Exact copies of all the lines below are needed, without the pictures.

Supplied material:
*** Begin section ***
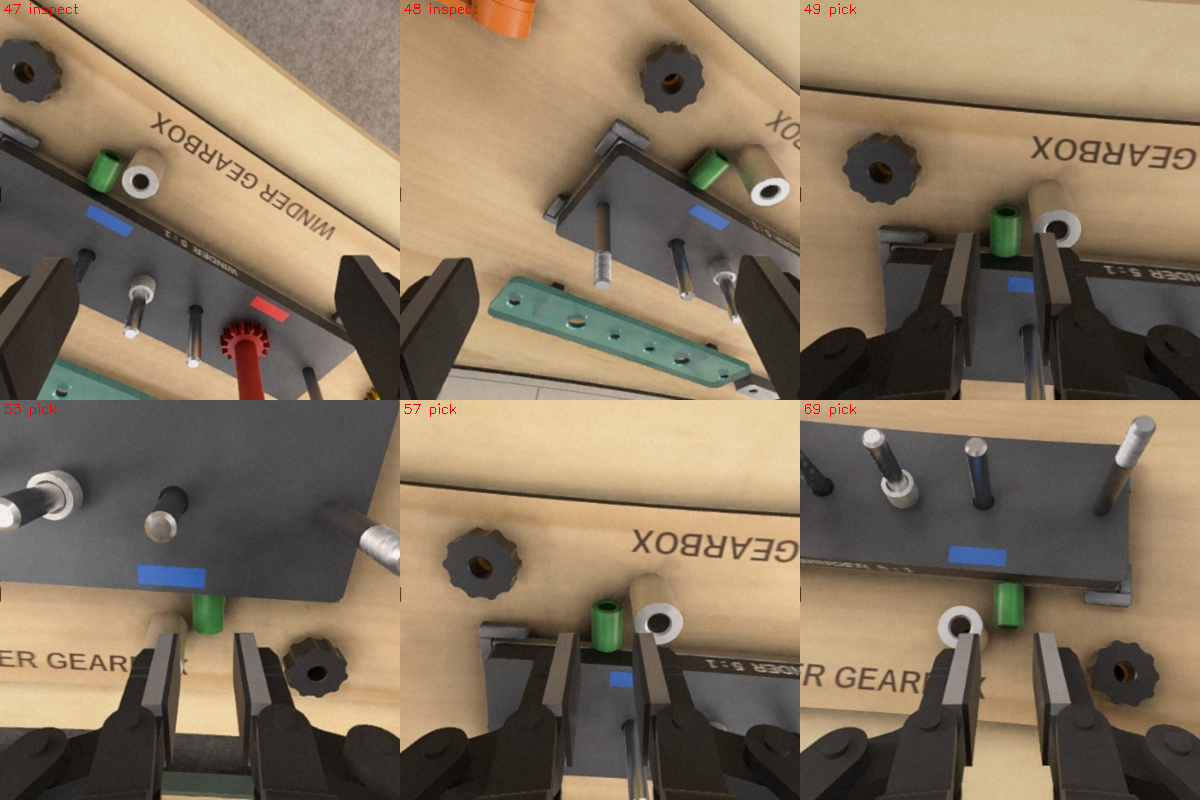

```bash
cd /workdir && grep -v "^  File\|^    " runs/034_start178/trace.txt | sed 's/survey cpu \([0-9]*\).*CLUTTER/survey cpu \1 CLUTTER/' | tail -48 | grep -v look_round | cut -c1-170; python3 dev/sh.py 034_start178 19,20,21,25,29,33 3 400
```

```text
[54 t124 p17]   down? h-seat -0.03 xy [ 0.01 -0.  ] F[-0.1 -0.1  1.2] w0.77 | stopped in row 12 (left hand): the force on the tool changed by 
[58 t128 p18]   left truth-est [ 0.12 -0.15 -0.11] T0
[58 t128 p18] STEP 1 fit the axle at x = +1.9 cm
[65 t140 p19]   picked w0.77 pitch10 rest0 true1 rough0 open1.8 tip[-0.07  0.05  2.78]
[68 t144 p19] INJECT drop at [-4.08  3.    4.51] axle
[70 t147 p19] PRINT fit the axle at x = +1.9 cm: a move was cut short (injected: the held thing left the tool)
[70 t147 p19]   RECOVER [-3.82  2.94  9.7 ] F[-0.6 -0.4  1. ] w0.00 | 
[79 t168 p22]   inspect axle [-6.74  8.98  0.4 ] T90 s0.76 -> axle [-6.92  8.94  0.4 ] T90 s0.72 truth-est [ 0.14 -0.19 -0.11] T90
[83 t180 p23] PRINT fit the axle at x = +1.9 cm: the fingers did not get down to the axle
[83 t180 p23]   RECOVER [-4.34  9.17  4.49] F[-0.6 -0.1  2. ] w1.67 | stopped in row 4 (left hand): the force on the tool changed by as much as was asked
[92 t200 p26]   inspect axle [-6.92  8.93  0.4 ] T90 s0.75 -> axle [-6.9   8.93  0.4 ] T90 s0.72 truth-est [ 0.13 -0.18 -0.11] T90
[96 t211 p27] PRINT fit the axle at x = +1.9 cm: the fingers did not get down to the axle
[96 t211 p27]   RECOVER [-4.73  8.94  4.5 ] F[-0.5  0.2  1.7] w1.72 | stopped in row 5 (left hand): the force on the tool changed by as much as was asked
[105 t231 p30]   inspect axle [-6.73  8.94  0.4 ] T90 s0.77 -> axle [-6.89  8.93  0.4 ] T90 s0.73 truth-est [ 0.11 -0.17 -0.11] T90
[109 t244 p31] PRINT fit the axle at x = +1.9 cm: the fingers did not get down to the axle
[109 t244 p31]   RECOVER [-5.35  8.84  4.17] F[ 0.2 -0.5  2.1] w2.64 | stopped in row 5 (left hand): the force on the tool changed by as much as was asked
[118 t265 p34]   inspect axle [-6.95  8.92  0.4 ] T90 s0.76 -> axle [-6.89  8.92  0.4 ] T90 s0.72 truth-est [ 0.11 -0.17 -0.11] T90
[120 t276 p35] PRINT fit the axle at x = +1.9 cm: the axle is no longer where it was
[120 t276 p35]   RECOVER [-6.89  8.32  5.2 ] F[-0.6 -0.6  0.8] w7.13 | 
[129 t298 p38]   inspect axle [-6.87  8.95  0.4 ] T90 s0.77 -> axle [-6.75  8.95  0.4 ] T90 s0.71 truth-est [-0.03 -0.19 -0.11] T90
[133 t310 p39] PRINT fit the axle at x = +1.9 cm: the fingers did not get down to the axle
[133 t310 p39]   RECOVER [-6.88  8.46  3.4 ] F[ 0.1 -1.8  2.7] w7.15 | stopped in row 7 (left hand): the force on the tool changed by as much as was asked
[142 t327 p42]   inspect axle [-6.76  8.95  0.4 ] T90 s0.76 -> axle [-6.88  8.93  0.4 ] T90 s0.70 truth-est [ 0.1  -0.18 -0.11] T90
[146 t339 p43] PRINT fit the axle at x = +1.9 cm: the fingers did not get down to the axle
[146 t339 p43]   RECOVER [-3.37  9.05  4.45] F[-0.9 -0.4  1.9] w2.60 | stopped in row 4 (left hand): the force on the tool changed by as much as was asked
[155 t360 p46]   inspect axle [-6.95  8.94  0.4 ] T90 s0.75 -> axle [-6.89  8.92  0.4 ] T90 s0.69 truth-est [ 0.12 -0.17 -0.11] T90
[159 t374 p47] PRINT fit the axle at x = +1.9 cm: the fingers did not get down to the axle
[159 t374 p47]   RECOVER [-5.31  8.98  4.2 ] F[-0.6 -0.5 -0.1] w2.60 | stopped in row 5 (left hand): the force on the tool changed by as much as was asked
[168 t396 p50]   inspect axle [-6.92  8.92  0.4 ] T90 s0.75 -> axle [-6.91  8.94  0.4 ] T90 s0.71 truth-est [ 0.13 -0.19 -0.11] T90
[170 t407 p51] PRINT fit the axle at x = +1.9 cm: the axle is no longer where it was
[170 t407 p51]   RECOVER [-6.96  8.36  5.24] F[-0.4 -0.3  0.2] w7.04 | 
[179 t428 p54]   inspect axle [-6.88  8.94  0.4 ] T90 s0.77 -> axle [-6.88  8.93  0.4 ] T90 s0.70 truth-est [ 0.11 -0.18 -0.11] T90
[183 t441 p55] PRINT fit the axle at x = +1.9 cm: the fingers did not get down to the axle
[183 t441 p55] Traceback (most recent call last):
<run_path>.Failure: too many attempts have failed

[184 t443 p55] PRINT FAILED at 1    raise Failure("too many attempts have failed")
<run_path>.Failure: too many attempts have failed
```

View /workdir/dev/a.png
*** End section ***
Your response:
```bash
cd /workdir && grep -v "^  File\|^    " runs/034_start178/trace.txt | sed 's/survey cpu \([0-9]*\).*CLUTTER/survey cpu \1 CLUTTER/' | tail -48 | grep -v look_round | cut -c1-170; python3 dev/sh.py 034_start178 19,20,21,25,29,33 3 400
```

```text
[54 t124 p17]   down? h-seat -0.03 xy [ 0.01 -0.  ] F[-0.1 -0.1  1.2] w0.77 | stopped in row 12 (left hand): the force on the tool changed by 
[58 t128 p18]   left truth-est [ 0.12 -0.15 -0.11] T0
[58 t128 p18] STEP 1 fit the axle at x = +1.9 cm
[65 t140 p19]   picked w0.77 pitch10 rest0 true1 rough0 open1.8 tip[-0.07  0.05  2.78]
[68 t144 p19] INJECT drop at [-4.08  3.    4.51] axle
[70 t147 p19] PRINT fit the axle at x = +1.9 cm: a move was cut short (injected: the held thing left the tool)
[70 t147 p19]   RECOVER [-3.82  2.94  9.7 ] F[-0.6 -0.4  1. ] w0.00 | 
[79 t168 p22]   inspect axle [-6.74  8.98  0.4 ] T90 s0.76 -> axle [-6.92  8.94  0.4 ] T90 s0.72 truth-est [ 0.14 -0.19 -0.11] T90
[83 t180 p23] PRINT fit the axle at x = +1.9 cm: the fingers did not get down to the axle
[83 t180 p23]   RECOVER [-4.34  9.17  4.49] F[-0.6 -0.1  2. ] w1.67 | stopped in row 4 (left hand): the force on the tool changed by as much as was asked
[92 t200 p26]   inspect axle [-6.92  8.93  0.4 ] T90 s0.75 -> axle [-6.9   8.93  0.4 ] T90 s0.72 truth-est [ 0.13 -0.18 -0.11] T90
[96 t211 p27] PRINT fit the axle at x = +1.9 cm: the fingers did not get down to the axle
[96 t211 p27]   RECOVER [-4.73  8.94  4.5 ] F[-0.5  0.2  1.7] w1.72 | stopped in row 5 (left hand): the force on the tool changed by as much as was asked
[105 t231 p30]   inspect axle [-6.73  8.94  0.4 ] T90 s0.77 -> axle [-6.89  8.93  0.4 ] T90 s0.73 truth-est [ 0.11 -0.17 -0.11] T90
[109 t244 p31] PRINT fit the axle at x = +1.9 cm: the fingers did not get down to the axle
[109 t244 p31]   RECOVER [-5.35  8.84  4.17] F[ 0.2 -0.5  2.1] w2.64 | stopped in row 5 (left hand): the force on the tool changed by as much as was asked
[118 t265 p34]   inspect axle [-6.95  8.92  0.4 ] T90 s0.76 -> axle [-6.89  8.92  0.4 ] T90 s0.72 truth-est [ 0.11 -0.17 -0.11] T90
[120 t276 p35] PRINT fit the axle at x = +1.9 cm: the axle is no longer where it was
[120 t276 p35]   RECOVER [-6.89  8.32  5.2 ] F[-0.6 -0.6  0.8] w7.13 | 
[129 t298 p38]   inspect axle [-6.87  8.95  0.4 ] T90 s0.77 -> axle [-6.75  8.95  0.4 ] T90 s0.71 truth-est [-0.03 -0.19 -0.11] T90
[133 t310 p39] PRINT fit the axle at x = +1.9 cm: the fingers did not get down to the axle
[133 t310 p39]   RECOVER [-6.88  8.46  3.4 ] F[ 0.1 -1.8  2.7] w7.15 | stopped in row 7 (left hand): the force on the tool changed by as much as was asked
[142 t327 p42]   inspect axle [-6.76  8.95  0.4 ] T90 s0.76 -> axle [-6.88  8.93  0.4 ] T90 s0.70 truth-est [ 0.1  -0.18 -0.11] T90
[146 t339 p43] PRINT fit the axle at x = +1.9 cm: the fingers did not get down to the axle
[146 t339 p43]   RECOVER [-3.37  9.05  4.45] F[-0.9 -0.4  1.9] w2.60 | stopped in row 4 (left hand): the force on the tool changed by as much as was asked
[155 t360 p46]   inspect axle [-6.95  8.94  0.4 ] T90 s0.75 -> axle [-6.89  8.92  0.4 ] T90 s0.69 truth-est [ 0.12 -0.17 -0.11] T90
[159 t374 p47] PRINT fit the axle at x = +1.9 cm: the fingers did not get down to the axle
[159 t374 p47]   RECOVER [-5.31  8.98  4.2 ] F[-0.6 -0.5 -0.1] w2.60 | stopped in row 5 (left hand): the force on the tool changed by as much as was asked
[168 t396 p50]   inspect axle [-6.92  8.92  0.4 ] T90 s0.75 -> axle [-6.91  8.94  0.4 ] T90 s0.71 truth-est [ 0.13 -0.19 -0.11] T90
[170 t407 p51] PRINT fit the axle at x = +1.9 cm: the axle is no longer where it was
[170 t407 p51]   RECOVER [-6.96  8.36  5.24] F[-0.4 -0.3  0.2] w7.04 | 
[179 t428 p54]   inspect axle [-6.88  8.94  0.4 ] T90 s0.77 -> axle [-6.88  8.93  0.4 ] T90 s0.70 truth-est [ 0.11 -0.18 -0.11] T90
[183 t441 p55] PRINT fit the axle at x = +1.9 cm: the fingers did not get down to the axle
[183 t441 p55] Traceback (most recent call last):
<run_path>.Failure: too many attempts have failed

[184 t443 p55] PRINT FAILED at 1    raise Failure("too many attempts have failed")
<run_path>.Failure: too many attempts have failed
```

View /workdir/dev/a.png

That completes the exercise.